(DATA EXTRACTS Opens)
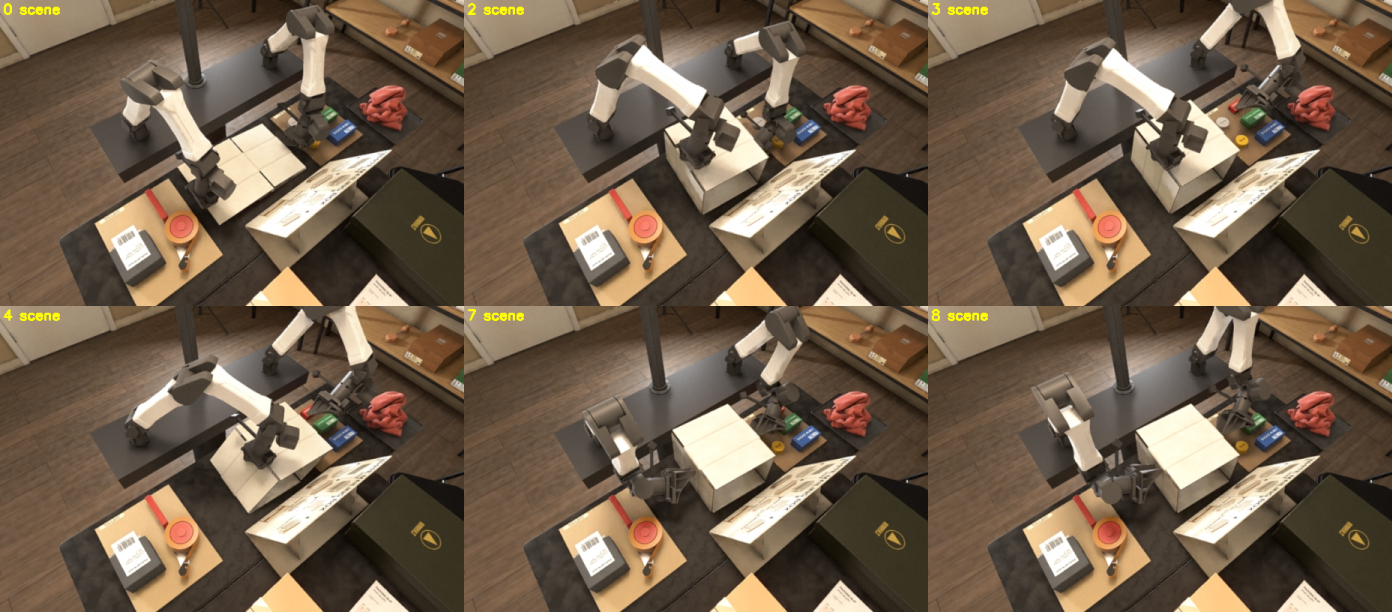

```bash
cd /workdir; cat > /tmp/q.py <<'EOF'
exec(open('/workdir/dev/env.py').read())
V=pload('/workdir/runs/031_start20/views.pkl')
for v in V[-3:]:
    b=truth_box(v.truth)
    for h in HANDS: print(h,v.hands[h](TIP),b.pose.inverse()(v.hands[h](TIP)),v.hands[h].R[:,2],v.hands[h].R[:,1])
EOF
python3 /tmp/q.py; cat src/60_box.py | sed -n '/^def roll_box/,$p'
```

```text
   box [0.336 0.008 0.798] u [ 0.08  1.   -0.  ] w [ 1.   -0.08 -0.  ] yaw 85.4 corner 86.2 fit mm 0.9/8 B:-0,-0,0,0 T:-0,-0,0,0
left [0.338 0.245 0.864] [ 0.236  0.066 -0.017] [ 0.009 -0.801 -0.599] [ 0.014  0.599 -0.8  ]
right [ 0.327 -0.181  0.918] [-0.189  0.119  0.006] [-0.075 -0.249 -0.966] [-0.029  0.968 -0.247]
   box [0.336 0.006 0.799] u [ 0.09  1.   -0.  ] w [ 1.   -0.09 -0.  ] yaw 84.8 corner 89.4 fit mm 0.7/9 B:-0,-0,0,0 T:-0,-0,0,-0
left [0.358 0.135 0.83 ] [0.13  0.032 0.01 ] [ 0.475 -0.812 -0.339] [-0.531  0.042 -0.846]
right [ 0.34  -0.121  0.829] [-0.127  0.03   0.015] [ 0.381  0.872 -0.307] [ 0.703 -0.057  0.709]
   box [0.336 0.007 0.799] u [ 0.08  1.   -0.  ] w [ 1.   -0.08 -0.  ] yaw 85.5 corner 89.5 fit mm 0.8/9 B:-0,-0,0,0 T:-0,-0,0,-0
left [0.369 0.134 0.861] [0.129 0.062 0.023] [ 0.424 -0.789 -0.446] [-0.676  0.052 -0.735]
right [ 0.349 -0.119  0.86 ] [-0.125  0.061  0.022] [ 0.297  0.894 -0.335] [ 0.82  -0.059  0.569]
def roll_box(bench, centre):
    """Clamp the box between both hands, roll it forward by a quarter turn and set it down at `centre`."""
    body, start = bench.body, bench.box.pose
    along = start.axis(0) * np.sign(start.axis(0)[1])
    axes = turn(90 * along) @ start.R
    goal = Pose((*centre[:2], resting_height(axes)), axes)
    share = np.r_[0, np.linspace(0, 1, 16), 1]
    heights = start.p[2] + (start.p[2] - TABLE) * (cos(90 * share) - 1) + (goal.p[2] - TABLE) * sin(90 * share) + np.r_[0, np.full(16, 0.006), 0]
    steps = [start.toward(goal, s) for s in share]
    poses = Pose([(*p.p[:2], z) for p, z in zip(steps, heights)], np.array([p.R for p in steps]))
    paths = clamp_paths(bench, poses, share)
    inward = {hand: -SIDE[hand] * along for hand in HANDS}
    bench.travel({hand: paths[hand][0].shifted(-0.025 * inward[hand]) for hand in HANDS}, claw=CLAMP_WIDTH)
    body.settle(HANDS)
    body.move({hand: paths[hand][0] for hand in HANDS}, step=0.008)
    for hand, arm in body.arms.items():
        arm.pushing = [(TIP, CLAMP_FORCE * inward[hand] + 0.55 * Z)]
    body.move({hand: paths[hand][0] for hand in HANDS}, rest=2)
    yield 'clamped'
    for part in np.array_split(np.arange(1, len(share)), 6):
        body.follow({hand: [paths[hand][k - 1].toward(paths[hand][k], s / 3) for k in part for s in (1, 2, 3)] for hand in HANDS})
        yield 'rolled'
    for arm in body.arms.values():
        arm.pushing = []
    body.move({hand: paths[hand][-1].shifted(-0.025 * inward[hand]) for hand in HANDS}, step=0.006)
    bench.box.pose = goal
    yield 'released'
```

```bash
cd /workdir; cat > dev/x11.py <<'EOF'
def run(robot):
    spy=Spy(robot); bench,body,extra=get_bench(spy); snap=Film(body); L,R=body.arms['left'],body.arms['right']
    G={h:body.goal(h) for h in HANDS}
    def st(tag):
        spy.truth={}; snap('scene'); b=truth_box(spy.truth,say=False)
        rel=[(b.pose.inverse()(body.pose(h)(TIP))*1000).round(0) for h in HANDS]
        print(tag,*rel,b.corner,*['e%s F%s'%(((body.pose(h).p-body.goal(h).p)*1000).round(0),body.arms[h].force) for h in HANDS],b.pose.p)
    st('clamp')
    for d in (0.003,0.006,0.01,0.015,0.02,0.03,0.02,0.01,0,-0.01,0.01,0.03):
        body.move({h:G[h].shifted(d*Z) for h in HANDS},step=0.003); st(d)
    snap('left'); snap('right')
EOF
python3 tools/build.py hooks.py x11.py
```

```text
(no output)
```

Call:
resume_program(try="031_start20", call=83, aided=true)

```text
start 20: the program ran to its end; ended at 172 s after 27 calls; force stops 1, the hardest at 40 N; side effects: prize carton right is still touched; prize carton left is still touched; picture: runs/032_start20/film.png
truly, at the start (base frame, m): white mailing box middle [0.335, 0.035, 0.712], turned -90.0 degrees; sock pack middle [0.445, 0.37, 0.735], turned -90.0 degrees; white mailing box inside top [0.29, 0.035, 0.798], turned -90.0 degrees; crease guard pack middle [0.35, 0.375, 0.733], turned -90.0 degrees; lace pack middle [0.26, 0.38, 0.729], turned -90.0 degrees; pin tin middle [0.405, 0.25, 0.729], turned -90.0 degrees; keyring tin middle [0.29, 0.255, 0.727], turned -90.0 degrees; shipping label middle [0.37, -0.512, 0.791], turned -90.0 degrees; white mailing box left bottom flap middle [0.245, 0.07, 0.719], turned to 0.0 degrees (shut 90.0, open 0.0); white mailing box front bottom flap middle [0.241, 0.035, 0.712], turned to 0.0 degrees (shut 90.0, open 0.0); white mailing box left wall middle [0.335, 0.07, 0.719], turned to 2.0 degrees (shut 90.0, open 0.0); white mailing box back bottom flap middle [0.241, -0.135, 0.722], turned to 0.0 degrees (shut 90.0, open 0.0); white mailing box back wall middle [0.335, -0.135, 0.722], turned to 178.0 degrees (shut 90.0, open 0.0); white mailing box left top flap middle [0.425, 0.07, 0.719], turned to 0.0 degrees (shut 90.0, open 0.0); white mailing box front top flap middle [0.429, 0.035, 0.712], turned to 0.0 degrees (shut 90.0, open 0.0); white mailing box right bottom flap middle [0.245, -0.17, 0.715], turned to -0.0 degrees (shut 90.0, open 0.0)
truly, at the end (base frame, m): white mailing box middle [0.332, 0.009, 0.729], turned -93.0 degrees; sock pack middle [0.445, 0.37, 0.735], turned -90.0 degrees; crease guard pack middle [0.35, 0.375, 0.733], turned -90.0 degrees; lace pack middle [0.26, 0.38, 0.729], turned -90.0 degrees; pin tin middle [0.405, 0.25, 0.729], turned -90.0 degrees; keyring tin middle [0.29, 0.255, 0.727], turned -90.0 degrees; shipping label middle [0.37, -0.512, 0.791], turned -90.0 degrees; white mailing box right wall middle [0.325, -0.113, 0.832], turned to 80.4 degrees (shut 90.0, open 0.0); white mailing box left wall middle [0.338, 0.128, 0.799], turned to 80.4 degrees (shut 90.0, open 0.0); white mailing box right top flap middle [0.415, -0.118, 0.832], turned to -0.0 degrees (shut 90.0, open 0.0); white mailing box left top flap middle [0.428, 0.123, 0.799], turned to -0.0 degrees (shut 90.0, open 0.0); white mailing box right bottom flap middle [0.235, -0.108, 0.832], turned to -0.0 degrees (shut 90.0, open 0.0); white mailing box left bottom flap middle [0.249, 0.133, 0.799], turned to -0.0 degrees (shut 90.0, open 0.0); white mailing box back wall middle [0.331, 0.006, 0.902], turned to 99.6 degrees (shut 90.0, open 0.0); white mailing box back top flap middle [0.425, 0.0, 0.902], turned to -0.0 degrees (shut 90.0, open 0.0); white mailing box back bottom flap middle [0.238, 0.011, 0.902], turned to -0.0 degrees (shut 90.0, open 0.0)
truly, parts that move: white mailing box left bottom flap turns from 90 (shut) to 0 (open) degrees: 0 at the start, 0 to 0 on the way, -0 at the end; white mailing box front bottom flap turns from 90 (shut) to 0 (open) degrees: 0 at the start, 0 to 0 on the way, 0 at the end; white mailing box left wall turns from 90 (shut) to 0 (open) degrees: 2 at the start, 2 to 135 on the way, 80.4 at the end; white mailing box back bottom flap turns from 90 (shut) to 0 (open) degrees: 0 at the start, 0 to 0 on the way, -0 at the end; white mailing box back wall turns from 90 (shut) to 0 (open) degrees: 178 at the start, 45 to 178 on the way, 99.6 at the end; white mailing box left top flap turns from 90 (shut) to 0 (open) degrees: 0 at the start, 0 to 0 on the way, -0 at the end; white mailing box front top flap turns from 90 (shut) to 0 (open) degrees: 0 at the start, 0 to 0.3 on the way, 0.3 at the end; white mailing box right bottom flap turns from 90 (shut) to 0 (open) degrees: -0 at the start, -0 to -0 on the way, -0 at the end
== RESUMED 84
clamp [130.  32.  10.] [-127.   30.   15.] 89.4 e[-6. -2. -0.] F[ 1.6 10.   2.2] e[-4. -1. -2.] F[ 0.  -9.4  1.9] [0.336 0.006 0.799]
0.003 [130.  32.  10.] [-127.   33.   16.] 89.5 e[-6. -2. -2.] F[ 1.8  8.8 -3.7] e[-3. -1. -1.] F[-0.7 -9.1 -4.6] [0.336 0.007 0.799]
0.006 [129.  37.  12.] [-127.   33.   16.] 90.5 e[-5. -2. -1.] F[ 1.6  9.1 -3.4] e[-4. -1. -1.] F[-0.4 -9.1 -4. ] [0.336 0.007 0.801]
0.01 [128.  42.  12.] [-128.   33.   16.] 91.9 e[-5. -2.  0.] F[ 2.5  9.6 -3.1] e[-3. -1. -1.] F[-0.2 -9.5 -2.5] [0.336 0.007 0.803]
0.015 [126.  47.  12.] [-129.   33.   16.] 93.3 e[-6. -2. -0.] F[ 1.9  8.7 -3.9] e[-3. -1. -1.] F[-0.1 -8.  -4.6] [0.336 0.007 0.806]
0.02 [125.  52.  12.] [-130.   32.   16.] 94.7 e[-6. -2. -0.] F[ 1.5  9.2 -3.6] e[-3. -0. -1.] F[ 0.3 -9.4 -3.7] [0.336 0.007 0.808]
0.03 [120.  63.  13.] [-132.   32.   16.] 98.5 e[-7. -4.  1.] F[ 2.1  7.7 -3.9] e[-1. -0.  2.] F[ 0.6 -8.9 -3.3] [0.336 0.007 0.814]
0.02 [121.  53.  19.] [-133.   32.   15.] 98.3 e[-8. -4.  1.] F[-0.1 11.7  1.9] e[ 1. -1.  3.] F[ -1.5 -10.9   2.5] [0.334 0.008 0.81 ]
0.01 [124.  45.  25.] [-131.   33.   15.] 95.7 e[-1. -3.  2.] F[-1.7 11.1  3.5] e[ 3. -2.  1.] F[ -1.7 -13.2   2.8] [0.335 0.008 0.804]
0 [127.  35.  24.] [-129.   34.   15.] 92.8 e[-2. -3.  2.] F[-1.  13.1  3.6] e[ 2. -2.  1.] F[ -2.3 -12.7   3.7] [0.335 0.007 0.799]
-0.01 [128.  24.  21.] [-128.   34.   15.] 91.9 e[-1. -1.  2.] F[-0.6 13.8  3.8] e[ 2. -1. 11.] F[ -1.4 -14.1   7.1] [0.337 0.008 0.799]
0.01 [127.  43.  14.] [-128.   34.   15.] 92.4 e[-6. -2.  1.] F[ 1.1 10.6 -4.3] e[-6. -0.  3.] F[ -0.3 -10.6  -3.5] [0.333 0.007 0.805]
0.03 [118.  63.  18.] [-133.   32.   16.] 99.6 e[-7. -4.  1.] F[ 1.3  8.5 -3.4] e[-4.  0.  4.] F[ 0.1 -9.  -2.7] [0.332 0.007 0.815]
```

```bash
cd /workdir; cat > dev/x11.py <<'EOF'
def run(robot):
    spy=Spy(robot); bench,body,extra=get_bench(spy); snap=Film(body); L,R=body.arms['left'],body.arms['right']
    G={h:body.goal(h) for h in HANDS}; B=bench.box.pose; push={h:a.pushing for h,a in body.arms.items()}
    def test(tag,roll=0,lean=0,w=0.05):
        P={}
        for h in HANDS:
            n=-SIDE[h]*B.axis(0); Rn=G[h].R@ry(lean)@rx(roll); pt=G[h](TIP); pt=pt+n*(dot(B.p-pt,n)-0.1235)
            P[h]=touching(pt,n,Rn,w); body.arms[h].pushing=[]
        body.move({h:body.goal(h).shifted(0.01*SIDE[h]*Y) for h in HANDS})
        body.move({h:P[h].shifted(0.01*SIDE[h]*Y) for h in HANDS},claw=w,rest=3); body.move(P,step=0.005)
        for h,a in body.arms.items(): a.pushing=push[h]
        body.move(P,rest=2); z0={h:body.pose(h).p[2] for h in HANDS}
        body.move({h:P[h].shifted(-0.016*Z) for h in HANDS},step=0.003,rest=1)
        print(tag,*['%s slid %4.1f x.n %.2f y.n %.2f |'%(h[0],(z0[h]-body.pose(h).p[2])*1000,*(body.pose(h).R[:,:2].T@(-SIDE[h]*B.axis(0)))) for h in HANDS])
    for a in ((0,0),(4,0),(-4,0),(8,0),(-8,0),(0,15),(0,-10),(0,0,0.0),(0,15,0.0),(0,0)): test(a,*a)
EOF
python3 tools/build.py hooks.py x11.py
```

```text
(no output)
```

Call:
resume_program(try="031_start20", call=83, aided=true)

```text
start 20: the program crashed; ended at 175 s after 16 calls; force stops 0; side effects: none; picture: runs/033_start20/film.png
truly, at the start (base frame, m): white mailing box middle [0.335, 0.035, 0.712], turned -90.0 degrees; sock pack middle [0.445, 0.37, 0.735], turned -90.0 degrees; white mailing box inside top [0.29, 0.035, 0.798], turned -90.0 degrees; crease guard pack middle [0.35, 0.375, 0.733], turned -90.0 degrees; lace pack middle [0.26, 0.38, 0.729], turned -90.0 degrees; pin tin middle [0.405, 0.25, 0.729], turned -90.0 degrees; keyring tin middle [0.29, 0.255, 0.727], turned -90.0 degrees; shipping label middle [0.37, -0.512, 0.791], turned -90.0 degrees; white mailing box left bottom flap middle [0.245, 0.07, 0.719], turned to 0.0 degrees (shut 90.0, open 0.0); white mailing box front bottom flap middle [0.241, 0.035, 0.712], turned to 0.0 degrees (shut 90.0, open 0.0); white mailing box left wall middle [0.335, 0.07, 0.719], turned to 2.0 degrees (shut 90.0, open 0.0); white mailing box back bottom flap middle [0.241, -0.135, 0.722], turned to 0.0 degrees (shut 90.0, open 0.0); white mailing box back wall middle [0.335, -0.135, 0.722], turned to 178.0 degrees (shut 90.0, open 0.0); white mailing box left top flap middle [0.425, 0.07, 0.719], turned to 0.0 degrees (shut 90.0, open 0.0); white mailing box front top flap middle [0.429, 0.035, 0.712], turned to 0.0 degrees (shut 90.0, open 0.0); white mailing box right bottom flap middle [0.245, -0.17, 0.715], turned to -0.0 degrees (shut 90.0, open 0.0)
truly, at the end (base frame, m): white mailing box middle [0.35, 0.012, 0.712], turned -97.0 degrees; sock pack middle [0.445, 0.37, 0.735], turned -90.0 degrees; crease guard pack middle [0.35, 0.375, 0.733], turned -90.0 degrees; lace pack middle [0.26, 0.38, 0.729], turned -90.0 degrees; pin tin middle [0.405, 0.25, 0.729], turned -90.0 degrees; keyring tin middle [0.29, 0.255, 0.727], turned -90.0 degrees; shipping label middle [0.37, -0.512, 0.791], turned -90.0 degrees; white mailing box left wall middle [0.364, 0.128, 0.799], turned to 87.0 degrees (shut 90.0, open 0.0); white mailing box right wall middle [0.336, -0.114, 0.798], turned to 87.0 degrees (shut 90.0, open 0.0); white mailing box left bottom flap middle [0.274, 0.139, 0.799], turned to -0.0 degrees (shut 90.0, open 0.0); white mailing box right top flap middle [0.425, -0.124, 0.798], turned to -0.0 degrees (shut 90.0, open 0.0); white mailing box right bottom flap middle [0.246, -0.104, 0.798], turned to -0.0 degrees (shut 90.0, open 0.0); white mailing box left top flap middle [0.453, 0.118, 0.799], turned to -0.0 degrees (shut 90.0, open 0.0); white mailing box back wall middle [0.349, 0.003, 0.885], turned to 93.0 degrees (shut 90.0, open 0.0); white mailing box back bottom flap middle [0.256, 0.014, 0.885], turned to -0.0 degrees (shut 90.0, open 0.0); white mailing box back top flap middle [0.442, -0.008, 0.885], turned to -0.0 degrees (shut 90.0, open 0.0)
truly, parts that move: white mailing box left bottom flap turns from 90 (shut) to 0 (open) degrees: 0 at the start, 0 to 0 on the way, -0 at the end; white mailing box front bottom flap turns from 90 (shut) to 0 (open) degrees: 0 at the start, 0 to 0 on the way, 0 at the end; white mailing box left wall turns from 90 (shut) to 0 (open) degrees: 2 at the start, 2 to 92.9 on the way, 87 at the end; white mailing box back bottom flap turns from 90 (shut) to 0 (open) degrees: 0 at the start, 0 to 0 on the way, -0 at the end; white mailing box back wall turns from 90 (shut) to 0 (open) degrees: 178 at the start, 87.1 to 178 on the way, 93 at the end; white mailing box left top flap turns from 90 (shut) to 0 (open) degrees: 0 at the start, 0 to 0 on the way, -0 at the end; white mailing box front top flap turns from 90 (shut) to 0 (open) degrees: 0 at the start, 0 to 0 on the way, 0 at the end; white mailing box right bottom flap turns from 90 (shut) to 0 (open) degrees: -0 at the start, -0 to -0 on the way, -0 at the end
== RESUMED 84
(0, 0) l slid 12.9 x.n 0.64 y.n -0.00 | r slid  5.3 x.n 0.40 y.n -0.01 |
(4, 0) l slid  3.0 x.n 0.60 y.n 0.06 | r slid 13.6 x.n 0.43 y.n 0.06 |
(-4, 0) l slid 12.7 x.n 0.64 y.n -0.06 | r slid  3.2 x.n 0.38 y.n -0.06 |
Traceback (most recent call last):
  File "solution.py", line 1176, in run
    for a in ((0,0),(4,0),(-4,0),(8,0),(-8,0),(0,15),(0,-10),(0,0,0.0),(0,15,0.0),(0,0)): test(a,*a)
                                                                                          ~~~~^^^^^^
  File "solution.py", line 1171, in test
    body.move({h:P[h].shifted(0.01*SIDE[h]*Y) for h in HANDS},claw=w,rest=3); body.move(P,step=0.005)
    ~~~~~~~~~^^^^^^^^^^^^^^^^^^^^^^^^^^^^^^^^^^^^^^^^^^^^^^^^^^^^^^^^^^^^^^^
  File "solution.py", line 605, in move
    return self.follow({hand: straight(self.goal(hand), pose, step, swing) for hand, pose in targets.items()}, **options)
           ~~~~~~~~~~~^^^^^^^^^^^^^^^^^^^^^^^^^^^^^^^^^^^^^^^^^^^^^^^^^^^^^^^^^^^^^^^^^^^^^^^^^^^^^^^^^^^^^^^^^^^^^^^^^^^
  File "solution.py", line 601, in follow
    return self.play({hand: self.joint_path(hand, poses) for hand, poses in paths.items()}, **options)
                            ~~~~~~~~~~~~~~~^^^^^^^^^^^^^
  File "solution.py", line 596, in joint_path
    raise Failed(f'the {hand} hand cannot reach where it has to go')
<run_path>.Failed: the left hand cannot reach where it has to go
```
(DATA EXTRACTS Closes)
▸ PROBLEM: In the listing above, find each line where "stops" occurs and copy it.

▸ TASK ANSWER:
start 20: the program ran to its end; ended at 172 s after 27 calls; force stops 1, the hardest at 40 N; side effects: prize carton right is still touched; prize carton left is still touched; picture: runs/032_start20/film.png
start 20: the program crashed; ended at 175 s after 16 calls; force stops 0; side effects: none; picture: runs/033_start20/film.png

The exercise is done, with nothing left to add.